Buddha ist bekanntlich unter dem Namen Gautama Sarvarthasiddha als Fürstensohn zu Kapilavastu (um 623 v. Chr.) geboren. Bis zu seinem 29. Lebensjahre hat er wie alle Fürstensöhne, wenigstens der Volksidee nach, herrlich und in Freuden gelebt. Wie er also zu seiner Leidensauffassung und Verneinung des Lebens kam, richtiger, sie konsequenter ausbildete als schon vor ihm geschehen war? Er sah auf einer Ausfahrt nach einem Lustgarten einen Greis „mit kahlem Haupt, gebeugtem Körper und zitternden Gliedern. Bei einer zweiten Ausfahrt gewahrte er einen unheilbaren Kranken, von Aussatz und Geschwüren bedeckt, vom Fieber geschüttelt, ohne Führer und ohne Hilfe; auf einer dritten einen von Würmern zerfressenen, verwesenden Leichnam am Wege. Er fragte sich, wozu Lust, Tugend und Freude nützten, wenn sie dem Alter, der Krankheit und dem Tod unterworfen seien.“ Da verläßt er alles, zieht als Bettler durch die Lande und hört in allen Schulen die Lehren der Priester und Forscher. Wie ihn nichts befriedigt, schließt er sich in einen Wald ein, lebt in harten Kasteiungen und Bußübungen, weshalb er Muni und, unter Hinzufügung seines Geschlechtsnamens, Çakjamuni genannt wurde. Als er auch Kasteiung und Bußübung für erfolglos erkennt, versinkt er in tiefstes Nachsinnen über den Grund der Leiden und den Zweck des Lebens. Jetzt erst blitzt der richtige Gedanke in ihm auf, als blitzender Strahl schießt er aus seiner Stirne bis an das Ende der Welt. Und nun ist er Buddha ([S. 139]), der „Erleuchtete“. Das ist Legende, aber wie sehr der Indier zu Beschaulichkeit und Nichtigerklärung der Welt neigt, hat uns Rudyard Kipling in einer seiner reizendsten Geschichten, vom höchstgestellten Minister Purun Dass geschildert.
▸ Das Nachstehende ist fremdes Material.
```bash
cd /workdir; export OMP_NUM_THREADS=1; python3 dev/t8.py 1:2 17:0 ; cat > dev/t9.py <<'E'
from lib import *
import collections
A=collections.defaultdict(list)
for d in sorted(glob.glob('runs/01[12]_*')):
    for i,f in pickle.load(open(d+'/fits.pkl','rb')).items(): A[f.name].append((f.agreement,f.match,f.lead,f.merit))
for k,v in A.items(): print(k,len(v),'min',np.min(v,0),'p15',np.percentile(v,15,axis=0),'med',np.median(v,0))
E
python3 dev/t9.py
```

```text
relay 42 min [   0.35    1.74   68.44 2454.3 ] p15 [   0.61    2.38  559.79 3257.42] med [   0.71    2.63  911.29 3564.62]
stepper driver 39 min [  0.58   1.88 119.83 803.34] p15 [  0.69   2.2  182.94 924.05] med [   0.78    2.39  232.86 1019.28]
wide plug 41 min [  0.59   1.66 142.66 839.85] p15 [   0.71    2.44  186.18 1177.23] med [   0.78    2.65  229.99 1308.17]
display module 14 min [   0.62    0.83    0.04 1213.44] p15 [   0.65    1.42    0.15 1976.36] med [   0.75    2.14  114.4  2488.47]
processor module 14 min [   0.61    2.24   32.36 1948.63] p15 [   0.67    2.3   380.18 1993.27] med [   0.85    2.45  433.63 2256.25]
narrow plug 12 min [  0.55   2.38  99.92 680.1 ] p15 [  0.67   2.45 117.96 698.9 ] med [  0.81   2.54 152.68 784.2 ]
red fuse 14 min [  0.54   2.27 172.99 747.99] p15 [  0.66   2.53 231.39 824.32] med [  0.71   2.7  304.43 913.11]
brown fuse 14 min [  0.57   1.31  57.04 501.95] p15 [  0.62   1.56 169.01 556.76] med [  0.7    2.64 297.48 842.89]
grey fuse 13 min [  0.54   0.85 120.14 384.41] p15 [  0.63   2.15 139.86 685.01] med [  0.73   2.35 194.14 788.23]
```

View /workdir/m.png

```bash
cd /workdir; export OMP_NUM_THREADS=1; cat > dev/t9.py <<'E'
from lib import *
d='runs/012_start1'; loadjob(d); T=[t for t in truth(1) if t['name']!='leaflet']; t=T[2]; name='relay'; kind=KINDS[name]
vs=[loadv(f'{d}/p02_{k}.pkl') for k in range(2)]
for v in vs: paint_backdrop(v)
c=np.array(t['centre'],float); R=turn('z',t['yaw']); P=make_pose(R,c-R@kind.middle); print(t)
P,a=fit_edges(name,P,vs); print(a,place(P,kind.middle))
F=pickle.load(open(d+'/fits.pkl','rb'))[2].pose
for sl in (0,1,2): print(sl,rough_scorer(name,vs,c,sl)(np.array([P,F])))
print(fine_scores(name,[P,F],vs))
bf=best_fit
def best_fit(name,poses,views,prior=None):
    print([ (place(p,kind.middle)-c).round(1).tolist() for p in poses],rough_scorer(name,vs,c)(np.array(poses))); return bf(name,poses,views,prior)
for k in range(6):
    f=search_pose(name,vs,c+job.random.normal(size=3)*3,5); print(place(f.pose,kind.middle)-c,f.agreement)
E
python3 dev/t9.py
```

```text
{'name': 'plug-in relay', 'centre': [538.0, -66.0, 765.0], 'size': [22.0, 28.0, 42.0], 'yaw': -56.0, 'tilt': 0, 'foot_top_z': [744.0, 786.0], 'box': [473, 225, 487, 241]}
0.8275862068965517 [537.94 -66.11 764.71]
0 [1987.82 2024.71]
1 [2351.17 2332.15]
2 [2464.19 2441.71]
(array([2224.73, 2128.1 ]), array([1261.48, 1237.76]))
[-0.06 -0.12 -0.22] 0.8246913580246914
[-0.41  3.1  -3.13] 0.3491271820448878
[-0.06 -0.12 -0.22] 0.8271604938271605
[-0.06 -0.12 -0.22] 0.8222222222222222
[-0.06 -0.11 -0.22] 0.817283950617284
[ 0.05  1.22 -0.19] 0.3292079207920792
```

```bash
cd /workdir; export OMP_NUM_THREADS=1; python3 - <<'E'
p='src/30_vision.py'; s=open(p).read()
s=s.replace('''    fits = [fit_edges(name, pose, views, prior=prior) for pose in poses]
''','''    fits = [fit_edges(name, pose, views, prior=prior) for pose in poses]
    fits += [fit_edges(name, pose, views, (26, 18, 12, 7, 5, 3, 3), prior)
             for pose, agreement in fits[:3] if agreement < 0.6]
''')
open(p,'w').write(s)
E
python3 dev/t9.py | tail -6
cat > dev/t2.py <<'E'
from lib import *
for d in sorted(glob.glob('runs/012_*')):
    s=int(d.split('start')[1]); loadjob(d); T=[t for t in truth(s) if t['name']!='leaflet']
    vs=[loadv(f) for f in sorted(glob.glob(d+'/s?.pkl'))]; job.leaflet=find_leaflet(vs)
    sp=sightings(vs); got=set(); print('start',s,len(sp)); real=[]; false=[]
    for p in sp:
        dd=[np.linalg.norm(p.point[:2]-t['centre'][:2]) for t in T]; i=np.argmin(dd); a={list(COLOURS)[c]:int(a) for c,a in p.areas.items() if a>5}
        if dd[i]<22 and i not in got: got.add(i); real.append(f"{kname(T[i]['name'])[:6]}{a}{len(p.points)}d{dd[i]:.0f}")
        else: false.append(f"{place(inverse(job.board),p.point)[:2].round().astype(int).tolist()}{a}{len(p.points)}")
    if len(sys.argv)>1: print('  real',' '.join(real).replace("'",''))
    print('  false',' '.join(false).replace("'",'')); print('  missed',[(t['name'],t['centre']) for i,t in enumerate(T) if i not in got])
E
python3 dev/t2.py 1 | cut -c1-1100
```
Bei den Eraniern finden wir, was sehr seltsam berührt, nichts von dieser Lehre der Seelenwanderung und Wiederbekörperung. Sie wird also bei den Indiern wohl nach der Trennung von ihnen entstanden sein. Aber am äußersten Ende Europas soll ein arisches Volk diese Lehre wenigstens zu einem Teil besessen haben, die Kelten. Cäsar weiß davon. Er sagt in „De bello Gallico“, VI, 14: „In primis hoc volunt (nämlich die Druiden) persuadere; non interire animas, sed ab aliis post mortem transire ad alios“. Das ist aber wohl das einzig Sichere; alles was sonst noch in dieser Hinsicht von den Kelten und Druiden erzählt wird, ist Fabel oder aus ungewissen Überlieferungen und späteren Bardenliedern erschlossen. Die Seele soll nach dem Tode ihres Besitzers zuerst in die Lüfte zu den Wolken schweben, letztere also sollen Sitz von Seelen sein. Wären die Ossiangedichte altes Gut, so hätten wir einen Beweis für diese Behauptung: „Meine Väter neigen sich herab von ihren Gewölken, zu empfangen ihren graulockigen Sohn“, klagt Fingal nach dem Fall seines geliebten Sohnes Oscar. Als Wolkengeister schweben sie über kämpfenden Heeren und nehmen Teil an der Entscheidung, wie die Walkyren, die ebenfalls Wolkengeister sind. Auch auf dem Monde weilen die Seelen, ein Glaube, der weit verbreitet ist. Dort hausen sie unter Schnee und Eis und vergessen alles vom vergangenen Leben. Bei Sonnenfinsternissen kehren sie zur Erde zurück, werden von der Sonne erweckt und beginnen ein neues irdisches Dasein.